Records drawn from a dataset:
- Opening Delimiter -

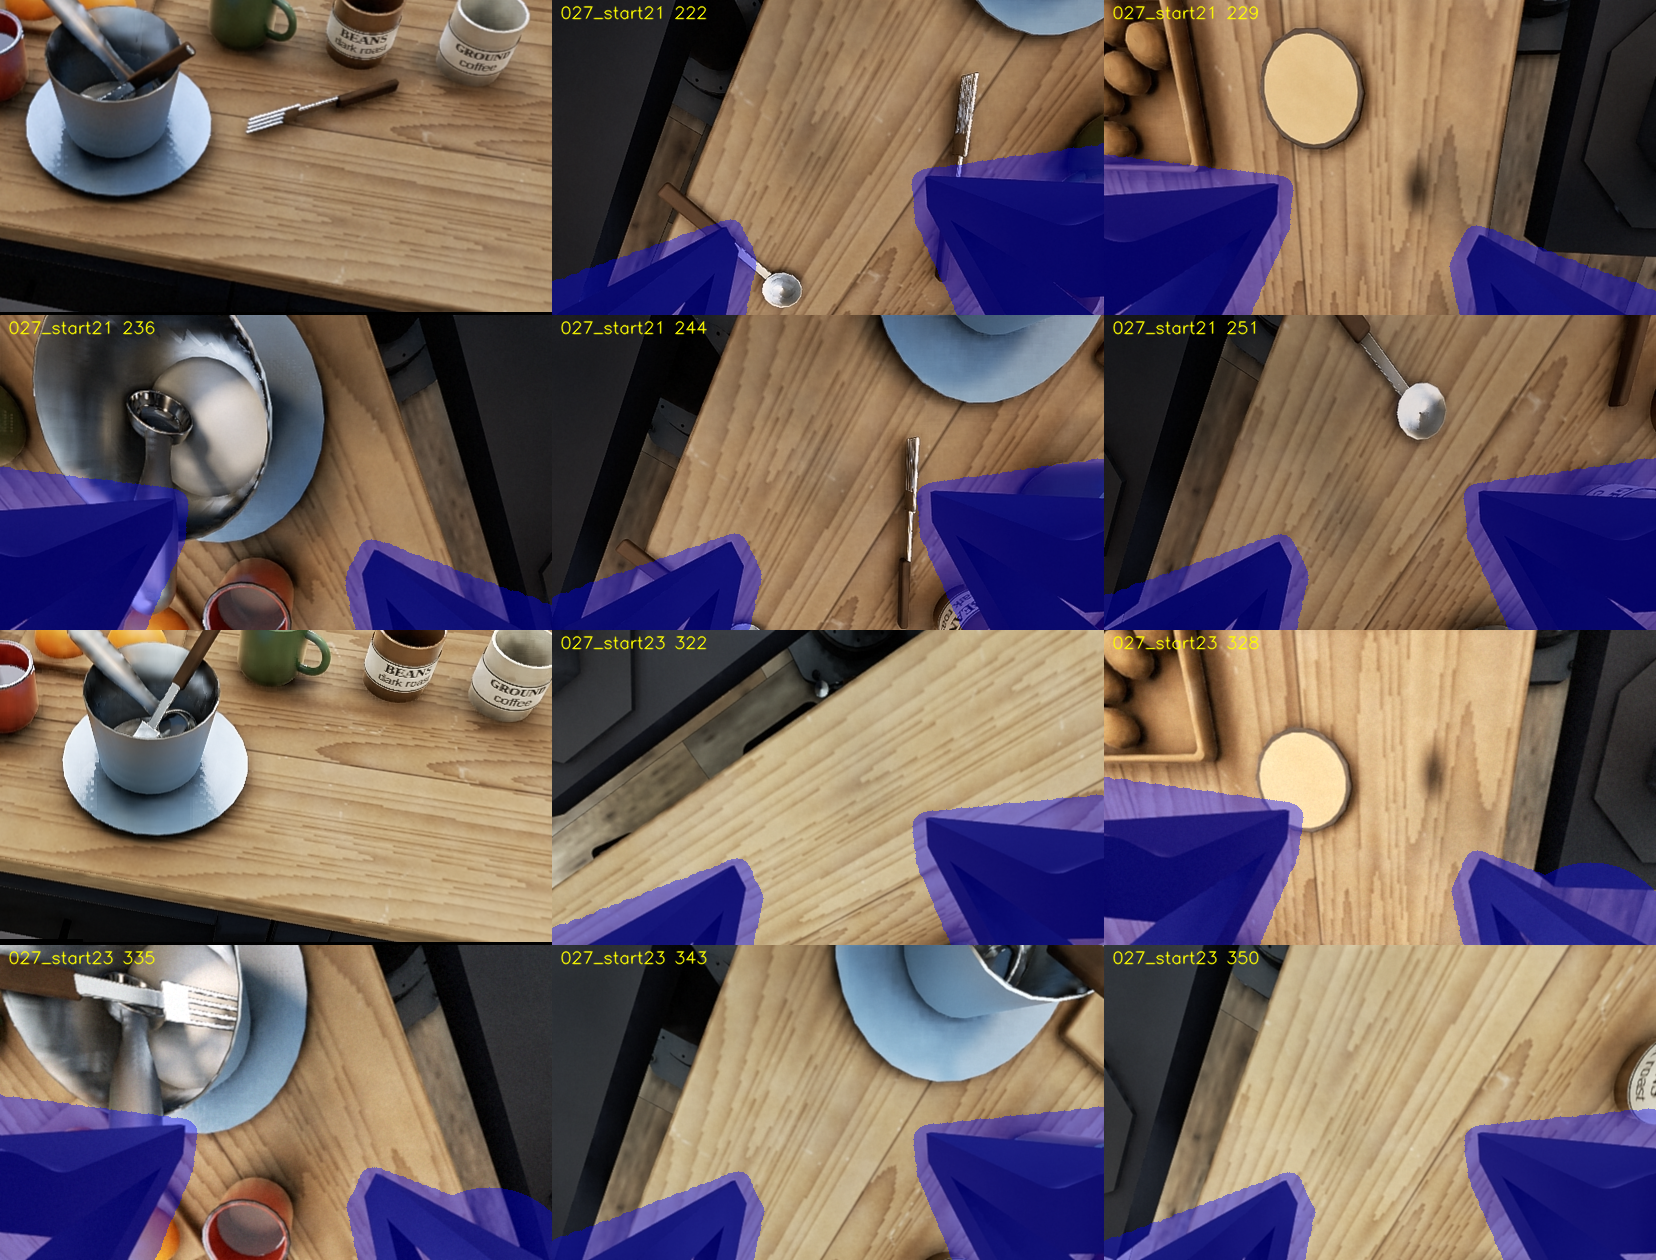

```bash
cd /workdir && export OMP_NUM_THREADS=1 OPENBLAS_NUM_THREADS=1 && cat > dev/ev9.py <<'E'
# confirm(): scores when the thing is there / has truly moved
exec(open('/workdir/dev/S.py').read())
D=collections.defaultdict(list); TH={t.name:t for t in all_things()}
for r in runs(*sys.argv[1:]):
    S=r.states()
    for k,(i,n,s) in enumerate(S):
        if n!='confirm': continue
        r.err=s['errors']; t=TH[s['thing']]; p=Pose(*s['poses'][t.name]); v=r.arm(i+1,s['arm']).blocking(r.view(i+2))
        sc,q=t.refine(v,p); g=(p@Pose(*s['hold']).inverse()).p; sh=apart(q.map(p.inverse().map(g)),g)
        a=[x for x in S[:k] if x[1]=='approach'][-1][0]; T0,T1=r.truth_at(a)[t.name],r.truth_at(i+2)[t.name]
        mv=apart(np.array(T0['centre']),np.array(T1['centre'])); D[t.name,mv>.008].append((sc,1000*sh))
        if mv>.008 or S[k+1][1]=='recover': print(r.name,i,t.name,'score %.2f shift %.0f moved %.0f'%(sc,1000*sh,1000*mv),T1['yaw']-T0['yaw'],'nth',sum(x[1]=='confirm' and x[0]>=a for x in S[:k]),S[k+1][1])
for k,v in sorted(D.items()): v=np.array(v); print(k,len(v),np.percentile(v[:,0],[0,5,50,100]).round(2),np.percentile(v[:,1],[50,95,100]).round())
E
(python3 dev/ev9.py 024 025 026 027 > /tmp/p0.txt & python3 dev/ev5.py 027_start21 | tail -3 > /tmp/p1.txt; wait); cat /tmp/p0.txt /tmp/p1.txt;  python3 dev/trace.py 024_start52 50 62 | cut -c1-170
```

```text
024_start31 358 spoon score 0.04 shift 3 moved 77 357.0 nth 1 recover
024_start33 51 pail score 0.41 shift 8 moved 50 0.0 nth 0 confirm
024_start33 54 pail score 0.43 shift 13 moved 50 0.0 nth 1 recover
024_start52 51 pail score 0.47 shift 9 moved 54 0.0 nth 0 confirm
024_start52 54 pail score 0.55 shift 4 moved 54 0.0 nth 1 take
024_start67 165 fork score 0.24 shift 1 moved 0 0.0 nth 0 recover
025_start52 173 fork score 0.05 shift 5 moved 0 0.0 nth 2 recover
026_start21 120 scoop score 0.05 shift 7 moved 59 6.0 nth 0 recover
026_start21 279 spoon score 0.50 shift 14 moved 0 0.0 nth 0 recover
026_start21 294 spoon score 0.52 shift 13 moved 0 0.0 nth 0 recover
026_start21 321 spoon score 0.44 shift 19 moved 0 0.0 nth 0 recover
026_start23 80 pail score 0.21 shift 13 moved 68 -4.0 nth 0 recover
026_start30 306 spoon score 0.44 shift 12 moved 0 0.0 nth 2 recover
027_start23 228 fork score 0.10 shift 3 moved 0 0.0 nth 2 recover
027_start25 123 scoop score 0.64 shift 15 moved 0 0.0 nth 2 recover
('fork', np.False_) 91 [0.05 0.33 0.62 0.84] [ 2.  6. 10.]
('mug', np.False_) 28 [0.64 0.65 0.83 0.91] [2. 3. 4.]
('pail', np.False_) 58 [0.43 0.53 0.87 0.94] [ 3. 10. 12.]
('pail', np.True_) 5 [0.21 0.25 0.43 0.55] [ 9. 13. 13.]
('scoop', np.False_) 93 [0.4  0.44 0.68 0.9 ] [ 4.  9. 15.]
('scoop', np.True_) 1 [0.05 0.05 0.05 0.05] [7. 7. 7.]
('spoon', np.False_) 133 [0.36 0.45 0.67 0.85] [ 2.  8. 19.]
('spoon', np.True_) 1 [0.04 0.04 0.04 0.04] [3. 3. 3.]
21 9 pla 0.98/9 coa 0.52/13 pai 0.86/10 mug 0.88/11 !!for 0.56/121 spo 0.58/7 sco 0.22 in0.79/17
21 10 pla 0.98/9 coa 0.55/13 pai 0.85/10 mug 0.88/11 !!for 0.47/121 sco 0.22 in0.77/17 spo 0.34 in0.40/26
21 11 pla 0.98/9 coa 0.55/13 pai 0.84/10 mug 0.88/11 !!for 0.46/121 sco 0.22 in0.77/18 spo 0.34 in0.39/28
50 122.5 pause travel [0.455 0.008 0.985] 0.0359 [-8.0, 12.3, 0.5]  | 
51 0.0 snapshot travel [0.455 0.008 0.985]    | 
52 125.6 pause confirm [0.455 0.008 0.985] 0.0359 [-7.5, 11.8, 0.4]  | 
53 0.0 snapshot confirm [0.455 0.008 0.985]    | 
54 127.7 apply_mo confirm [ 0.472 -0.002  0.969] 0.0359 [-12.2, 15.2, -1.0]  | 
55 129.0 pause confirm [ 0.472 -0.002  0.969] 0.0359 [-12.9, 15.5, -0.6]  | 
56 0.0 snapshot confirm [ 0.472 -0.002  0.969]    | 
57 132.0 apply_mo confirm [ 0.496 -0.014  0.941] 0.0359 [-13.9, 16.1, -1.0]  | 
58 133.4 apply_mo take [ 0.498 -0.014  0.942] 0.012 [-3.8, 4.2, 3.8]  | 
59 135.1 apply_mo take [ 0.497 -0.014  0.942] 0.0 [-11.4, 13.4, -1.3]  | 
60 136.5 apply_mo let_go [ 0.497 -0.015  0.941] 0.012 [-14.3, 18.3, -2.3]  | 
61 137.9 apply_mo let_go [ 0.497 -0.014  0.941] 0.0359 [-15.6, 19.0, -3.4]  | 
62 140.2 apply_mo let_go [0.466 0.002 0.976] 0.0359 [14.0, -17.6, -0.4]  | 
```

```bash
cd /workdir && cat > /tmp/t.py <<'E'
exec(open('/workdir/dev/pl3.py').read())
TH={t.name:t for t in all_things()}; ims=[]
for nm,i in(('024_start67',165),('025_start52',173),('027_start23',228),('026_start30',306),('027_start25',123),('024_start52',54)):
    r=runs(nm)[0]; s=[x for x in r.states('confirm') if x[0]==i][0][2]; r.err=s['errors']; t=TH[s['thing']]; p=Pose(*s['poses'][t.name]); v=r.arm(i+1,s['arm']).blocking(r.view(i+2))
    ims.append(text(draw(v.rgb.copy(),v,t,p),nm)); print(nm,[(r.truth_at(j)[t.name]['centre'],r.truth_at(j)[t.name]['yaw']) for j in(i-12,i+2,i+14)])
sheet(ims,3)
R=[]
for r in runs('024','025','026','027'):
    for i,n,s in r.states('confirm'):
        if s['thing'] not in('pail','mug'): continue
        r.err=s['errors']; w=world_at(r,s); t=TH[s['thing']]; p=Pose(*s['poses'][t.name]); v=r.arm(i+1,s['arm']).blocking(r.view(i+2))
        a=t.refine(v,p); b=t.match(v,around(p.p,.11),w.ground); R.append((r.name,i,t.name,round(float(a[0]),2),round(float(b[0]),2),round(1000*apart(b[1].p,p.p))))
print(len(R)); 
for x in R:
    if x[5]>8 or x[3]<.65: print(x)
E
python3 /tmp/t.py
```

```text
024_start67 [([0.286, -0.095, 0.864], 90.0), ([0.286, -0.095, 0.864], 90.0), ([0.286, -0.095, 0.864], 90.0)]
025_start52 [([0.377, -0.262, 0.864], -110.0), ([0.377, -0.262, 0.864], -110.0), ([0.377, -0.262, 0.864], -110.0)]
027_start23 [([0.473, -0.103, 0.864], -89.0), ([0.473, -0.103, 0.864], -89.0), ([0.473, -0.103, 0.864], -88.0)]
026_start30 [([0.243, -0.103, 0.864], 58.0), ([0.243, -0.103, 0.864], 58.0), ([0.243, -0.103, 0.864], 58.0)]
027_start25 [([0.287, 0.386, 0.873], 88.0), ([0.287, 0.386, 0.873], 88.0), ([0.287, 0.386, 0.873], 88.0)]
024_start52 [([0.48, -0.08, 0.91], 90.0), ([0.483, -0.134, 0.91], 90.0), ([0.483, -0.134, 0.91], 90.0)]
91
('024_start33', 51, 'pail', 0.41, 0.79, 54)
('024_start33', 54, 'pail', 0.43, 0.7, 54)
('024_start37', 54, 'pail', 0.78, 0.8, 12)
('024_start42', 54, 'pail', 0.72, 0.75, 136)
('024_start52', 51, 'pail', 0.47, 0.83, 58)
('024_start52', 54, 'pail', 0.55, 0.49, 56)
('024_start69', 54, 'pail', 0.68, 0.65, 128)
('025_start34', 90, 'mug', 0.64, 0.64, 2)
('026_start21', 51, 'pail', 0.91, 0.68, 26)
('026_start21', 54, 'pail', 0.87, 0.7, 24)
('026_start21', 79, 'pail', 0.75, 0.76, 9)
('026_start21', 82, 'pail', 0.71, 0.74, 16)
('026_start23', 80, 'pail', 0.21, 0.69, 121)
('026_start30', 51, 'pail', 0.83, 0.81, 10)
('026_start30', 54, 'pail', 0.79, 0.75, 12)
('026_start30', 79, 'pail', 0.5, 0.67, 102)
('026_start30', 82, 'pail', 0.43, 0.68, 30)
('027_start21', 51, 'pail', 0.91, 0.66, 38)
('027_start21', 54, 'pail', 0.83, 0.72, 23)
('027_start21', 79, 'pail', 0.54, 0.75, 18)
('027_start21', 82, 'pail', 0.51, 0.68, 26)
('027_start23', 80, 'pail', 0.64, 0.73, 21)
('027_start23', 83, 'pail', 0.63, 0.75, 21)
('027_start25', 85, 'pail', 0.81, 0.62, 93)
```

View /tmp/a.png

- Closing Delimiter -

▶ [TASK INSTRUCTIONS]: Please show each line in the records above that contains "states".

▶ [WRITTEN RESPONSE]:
    S=r.states()
    r=runs(nm)[0]; s=[x for x in r.states('confirm') if x[0]==i][0][2]; r.err=s['errors']; t=TH[s['thing']]; p=Pose(*s['poses'][t.name]); v=r.arm(i+1,s['arm']).blocking(r.view(i+2))
    for i,n,s in r.states('confirm'):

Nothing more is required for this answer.